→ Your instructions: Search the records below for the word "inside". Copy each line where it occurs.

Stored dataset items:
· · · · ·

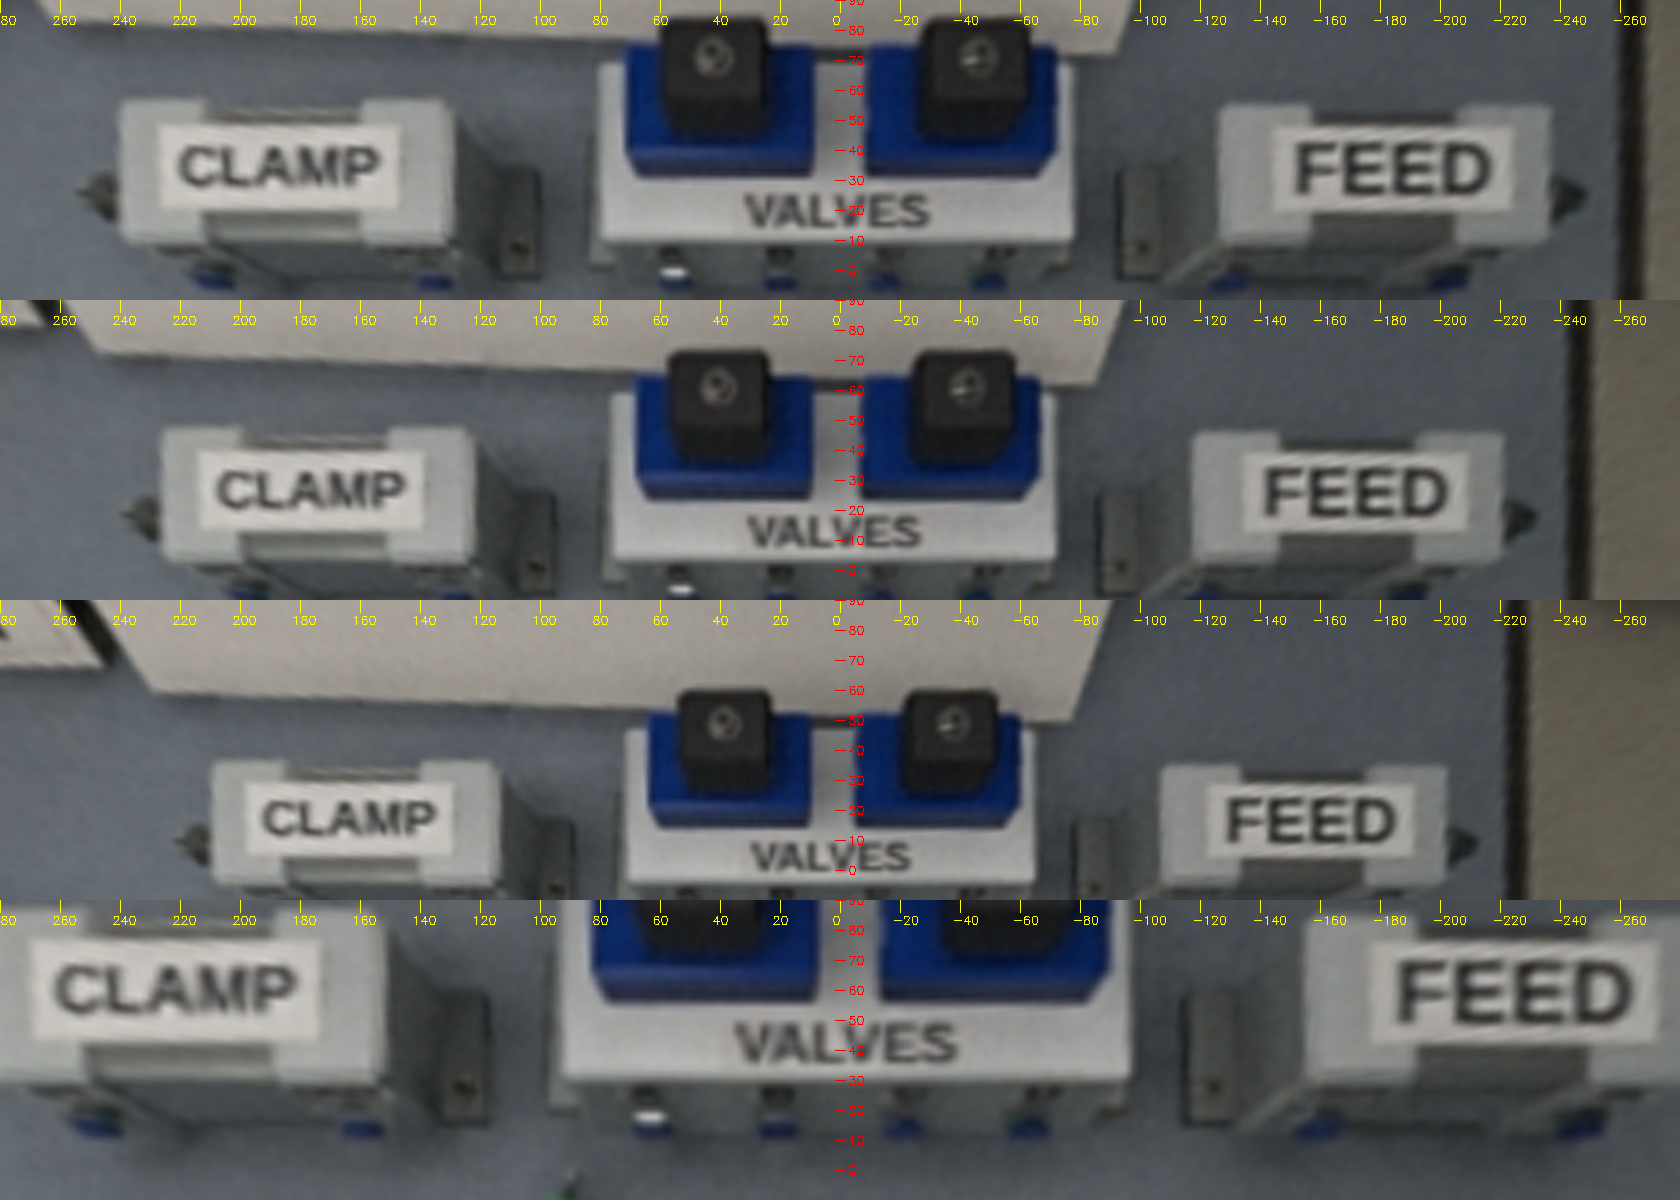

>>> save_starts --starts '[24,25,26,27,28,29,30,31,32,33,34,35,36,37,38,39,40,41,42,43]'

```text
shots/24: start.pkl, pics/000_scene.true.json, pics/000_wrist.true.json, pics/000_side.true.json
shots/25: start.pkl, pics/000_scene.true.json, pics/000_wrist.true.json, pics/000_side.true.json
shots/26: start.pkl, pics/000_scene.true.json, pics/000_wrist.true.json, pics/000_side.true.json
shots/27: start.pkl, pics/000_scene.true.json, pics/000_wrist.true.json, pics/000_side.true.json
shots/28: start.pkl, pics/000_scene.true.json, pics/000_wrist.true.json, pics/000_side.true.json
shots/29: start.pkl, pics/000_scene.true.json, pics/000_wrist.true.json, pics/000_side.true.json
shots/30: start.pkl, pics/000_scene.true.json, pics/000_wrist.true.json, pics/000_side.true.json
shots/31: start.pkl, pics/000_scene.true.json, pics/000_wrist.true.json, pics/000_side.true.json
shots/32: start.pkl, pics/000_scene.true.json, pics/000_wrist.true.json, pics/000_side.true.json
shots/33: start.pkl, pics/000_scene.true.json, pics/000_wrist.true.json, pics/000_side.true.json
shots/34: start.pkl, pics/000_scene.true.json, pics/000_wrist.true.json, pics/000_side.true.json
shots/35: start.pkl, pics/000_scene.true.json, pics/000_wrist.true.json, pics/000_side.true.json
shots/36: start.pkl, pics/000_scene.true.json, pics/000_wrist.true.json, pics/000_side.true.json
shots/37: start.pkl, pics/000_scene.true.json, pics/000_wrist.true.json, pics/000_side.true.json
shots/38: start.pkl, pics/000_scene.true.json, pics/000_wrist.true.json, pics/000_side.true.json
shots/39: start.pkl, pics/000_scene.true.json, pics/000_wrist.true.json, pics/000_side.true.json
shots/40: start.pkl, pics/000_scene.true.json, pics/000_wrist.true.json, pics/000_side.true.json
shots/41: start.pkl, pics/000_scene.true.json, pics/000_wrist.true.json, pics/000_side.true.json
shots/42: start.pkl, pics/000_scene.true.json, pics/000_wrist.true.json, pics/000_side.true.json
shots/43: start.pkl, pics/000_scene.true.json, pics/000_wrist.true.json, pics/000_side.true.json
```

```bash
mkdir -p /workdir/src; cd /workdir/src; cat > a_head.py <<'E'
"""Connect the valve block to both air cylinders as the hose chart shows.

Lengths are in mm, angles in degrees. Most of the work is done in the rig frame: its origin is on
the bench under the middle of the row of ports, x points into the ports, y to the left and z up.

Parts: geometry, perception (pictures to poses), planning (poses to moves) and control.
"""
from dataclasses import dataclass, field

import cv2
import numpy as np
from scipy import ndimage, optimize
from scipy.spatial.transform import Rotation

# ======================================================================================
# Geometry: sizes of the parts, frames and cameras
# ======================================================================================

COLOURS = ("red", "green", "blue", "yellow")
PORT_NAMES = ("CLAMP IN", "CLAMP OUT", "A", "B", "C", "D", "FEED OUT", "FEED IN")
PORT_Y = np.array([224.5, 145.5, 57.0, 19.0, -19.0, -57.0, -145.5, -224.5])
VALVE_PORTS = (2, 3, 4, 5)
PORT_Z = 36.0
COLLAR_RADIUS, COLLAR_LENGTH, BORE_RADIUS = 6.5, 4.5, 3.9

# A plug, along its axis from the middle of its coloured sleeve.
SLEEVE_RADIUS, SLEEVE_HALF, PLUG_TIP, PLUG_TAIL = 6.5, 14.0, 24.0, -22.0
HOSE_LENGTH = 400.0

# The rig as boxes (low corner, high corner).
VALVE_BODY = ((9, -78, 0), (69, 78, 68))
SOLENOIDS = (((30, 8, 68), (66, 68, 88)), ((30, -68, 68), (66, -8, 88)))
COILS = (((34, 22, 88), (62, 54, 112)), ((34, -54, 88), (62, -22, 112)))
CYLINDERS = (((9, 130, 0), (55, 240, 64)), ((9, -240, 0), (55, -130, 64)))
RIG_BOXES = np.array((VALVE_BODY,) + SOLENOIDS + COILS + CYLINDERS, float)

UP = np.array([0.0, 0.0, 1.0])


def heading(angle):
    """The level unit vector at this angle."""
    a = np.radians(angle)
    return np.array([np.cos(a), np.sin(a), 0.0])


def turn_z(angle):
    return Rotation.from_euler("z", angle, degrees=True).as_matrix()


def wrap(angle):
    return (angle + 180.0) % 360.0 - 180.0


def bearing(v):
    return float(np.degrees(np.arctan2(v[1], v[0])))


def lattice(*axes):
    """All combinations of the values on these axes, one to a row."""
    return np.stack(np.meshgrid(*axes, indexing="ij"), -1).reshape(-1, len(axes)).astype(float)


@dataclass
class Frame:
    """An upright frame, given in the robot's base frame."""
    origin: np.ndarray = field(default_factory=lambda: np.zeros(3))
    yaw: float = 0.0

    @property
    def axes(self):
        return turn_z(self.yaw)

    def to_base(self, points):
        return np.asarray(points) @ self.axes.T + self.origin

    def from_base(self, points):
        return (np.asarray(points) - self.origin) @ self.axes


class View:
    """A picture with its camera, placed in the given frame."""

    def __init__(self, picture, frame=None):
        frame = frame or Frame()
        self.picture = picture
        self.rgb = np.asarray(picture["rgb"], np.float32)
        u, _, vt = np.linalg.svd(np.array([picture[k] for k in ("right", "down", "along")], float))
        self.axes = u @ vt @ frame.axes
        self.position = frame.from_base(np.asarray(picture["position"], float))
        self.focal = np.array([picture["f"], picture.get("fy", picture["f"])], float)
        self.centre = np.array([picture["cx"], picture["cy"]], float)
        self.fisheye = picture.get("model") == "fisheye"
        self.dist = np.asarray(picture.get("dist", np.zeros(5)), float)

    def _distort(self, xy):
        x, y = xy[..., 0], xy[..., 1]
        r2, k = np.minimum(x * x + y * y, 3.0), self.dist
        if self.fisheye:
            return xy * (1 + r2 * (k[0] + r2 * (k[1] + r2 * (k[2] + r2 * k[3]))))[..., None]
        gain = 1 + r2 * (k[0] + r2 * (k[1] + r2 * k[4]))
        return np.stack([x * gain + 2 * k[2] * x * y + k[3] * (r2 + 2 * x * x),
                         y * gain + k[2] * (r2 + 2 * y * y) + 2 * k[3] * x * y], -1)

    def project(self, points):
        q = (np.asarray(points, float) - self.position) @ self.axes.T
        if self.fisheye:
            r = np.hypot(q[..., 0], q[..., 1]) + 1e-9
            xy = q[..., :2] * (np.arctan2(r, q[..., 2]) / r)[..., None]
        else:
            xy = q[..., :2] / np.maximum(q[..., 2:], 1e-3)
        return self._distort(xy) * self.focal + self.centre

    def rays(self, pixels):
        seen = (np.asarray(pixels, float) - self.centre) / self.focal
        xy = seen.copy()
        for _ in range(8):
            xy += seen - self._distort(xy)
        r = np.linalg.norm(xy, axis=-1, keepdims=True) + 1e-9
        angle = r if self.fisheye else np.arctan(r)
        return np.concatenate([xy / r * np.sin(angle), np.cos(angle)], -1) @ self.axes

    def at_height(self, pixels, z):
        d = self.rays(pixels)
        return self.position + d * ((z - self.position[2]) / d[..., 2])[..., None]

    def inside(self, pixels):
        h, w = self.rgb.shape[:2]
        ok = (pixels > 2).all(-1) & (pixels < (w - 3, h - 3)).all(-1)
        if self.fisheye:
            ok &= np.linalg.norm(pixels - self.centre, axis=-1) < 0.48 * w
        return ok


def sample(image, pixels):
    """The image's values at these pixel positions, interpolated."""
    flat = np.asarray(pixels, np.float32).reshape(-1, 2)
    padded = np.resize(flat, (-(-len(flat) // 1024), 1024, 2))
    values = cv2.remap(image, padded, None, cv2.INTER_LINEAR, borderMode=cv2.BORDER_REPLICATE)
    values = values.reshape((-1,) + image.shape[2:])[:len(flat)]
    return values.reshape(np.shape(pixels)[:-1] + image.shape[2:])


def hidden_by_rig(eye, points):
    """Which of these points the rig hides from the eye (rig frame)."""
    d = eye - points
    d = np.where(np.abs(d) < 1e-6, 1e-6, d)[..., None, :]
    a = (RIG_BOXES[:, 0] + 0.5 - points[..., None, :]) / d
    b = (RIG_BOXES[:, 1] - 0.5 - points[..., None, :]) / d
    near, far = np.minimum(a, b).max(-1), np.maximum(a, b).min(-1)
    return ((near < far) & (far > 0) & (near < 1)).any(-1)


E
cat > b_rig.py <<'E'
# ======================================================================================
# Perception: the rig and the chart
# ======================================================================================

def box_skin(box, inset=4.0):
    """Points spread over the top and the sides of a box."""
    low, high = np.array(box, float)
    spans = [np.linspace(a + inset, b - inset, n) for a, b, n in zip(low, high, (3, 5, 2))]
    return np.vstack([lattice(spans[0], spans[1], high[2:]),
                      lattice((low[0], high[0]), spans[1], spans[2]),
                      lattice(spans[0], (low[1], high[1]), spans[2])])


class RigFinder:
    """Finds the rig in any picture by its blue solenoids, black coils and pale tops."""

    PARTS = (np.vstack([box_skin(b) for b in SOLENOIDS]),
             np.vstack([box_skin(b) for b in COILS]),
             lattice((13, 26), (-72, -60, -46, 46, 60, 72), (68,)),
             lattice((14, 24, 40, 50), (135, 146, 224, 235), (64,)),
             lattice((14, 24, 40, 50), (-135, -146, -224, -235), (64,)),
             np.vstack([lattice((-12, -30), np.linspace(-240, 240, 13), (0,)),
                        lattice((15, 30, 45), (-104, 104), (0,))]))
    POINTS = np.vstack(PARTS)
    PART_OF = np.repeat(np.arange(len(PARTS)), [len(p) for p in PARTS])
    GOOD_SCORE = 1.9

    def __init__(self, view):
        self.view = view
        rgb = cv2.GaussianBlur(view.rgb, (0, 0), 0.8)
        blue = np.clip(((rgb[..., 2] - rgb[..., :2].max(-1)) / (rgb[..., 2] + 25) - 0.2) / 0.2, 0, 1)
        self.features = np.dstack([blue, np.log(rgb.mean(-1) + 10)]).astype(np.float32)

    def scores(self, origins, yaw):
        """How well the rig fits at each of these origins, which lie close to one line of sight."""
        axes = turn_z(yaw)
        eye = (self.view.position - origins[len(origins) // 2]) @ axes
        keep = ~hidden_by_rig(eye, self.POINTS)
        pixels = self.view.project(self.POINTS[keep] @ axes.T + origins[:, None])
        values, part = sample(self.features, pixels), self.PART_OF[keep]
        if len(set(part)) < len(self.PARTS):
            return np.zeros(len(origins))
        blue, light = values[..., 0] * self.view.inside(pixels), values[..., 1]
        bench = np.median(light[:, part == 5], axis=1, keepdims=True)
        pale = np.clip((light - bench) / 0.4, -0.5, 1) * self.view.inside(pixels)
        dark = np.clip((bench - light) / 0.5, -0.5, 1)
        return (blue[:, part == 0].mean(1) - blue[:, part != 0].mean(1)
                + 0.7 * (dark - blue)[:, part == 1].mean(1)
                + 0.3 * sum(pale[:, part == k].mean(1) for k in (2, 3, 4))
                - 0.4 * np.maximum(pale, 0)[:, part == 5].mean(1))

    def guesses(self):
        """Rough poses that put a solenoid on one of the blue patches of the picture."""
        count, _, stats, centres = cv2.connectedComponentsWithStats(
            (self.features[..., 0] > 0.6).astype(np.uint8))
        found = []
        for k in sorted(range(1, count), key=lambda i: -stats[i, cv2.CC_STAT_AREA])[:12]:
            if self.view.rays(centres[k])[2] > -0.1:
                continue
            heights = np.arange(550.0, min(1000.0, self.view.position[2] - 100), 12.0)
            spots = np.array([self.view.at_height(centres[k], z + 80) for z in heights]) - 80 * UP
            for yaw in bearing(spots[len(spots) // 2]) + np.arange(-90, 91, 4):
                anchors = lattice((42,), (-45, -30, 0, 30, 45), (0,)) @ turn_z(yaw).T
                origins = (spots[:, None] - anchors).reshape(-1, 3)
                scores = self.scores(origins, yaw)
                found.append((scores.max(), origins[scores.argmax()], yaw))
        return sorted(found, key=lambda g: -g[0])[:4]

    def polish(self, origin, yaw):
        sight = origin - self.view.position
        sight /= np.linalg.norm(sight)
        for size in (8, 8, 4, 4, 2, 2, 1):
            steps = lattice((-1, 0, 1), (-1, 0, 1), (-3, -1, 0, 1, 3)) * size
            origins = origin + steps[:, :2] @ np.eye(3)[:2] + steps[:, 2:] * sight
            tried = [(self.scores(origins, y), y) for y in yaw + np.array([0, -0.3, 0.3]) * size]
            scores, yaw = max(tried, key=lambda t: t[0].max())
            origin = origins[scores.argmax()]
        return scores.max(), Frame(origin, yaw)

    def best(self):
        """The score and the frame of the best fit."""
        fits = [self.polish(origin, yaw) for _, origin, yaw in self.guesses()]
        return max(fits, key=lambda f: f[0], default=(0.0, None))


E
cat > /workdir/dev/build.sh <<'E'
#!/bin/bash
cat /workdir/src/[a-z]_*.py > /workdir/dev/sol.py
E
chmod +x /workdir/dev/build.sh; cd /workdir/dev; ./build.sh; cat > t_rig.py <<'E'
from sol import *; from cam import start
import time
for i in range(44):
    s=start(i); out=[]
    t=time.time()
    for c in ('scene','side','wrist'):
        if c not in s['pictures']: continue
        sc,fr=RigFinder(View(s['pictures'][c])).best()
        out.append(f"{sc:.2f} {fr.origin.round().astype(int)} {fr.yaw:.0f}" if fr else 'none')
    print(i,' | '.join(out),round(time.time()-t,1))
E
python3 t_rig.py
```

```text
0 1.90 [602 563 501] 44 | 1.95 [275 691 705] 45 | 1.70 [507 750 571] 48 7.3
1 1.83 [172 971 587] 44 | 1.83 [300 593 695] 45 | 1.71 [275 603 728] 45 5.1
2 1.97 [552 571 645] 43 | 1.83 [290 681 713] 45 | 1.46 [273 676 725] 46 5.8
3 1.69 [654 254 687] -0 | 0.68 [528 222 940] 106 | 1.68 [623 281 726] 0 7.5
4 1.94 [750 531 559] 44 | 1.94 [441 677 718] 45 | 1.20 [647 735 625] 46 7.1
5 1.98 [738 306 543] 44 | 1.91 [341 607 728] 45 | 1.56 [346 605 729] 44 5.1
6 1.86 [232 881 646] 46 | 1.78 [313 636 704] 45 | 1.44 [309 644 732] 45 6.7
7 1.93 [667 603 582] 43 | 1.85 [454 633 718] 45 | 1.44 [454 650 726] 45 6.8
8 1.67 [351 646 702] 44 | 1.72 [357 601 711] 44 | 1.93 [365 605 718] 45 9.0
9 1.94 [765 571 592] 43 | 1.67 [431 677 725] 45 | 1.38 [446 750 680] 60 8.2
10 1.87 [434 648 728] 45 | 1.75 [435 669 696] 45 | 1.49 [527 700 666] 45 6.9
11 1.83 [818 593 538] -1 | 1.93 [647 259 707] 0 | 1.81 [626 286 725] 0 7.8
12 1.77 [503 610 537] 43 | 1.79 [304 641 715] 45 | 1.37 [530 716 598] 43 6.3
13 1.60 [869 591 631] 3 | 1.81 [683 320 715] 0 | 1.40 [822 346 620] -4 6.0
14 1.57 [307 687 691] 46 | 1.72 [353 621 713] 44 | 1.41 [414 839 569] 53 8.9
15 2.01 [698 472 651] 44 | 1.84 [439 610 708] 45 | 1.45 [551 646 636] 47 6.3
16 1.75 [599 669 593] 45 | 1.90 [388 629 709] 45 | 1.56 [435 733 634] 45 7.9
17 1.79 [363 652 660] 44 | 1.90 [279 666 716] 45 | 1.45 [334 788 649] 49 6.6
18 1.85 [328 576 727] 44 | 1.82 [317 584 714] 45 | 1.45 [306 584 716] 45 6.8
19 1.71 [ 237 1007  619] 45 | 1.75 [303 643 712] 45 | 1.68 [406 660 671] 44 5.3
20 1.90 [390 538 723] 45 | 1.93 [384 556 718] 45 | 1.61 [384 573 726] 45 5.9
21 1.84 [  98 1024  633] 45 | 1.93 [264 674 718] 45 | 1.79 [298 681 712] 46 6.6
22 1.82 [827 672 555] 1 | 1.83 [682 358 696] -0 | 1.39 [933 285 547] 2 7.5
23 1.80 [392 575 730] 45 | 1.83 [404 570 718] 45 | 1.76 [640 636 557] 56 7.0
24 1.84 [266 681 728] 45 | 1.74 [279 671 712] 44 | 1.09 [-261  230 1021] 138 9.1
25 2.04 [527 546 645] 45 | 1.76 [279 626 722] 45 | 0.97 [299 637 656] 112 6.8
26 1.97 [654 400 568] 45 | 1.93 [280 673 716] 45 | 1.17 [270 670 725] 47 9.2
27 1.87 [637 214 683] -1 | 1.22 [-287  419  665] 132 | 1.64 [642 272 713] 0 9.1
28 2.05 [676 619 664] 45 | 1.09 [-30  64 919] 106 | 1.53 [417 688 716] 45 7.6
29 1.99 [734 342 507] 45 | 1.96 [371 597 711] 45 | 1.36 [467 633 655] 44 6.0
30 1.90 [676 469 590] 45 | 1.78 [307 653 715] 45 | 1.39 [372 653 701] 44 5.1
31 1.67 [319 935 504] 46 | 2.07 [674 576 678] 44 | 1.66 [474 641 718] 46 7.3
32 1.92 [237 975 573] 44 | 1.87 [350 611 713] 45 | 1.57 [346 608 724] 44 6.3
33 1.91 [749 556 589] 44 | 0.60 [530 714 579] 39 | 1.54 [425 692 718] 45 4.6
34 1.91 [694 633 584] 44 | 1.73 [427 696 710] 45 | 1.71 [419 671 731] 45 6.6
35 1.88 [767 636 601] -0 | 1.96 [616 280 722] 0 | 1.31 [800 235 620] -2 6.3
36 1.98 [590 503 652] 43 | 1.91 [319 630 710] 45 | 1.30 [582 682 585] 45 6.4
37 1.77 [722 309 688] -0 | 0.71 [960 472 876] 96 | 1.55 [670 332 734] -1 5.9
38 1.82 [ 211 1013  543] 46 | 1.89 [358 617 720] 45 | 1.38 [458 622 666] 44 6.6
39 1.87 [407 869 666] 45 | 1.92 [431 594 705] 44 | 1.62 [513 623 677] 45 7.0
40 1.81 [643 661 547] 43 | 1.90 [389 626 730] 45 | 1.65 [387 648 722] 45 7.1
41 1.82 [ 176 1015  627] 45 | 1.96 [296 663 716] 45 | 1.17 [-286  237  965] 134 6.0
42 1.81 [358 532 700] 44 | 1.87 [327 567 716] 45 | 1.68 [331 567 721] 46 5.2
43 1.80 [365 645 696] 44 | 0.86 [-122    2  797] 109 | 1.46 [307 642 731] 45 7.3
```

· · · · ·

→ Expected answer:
    def inside(self, pixels):
        blue, light = values[..., 0] * self.view.inside(pixels), values[..., 1]
        pale = np.clip((light - bench) / 0.4, -0.5, 1) * self.view.inside(pixels)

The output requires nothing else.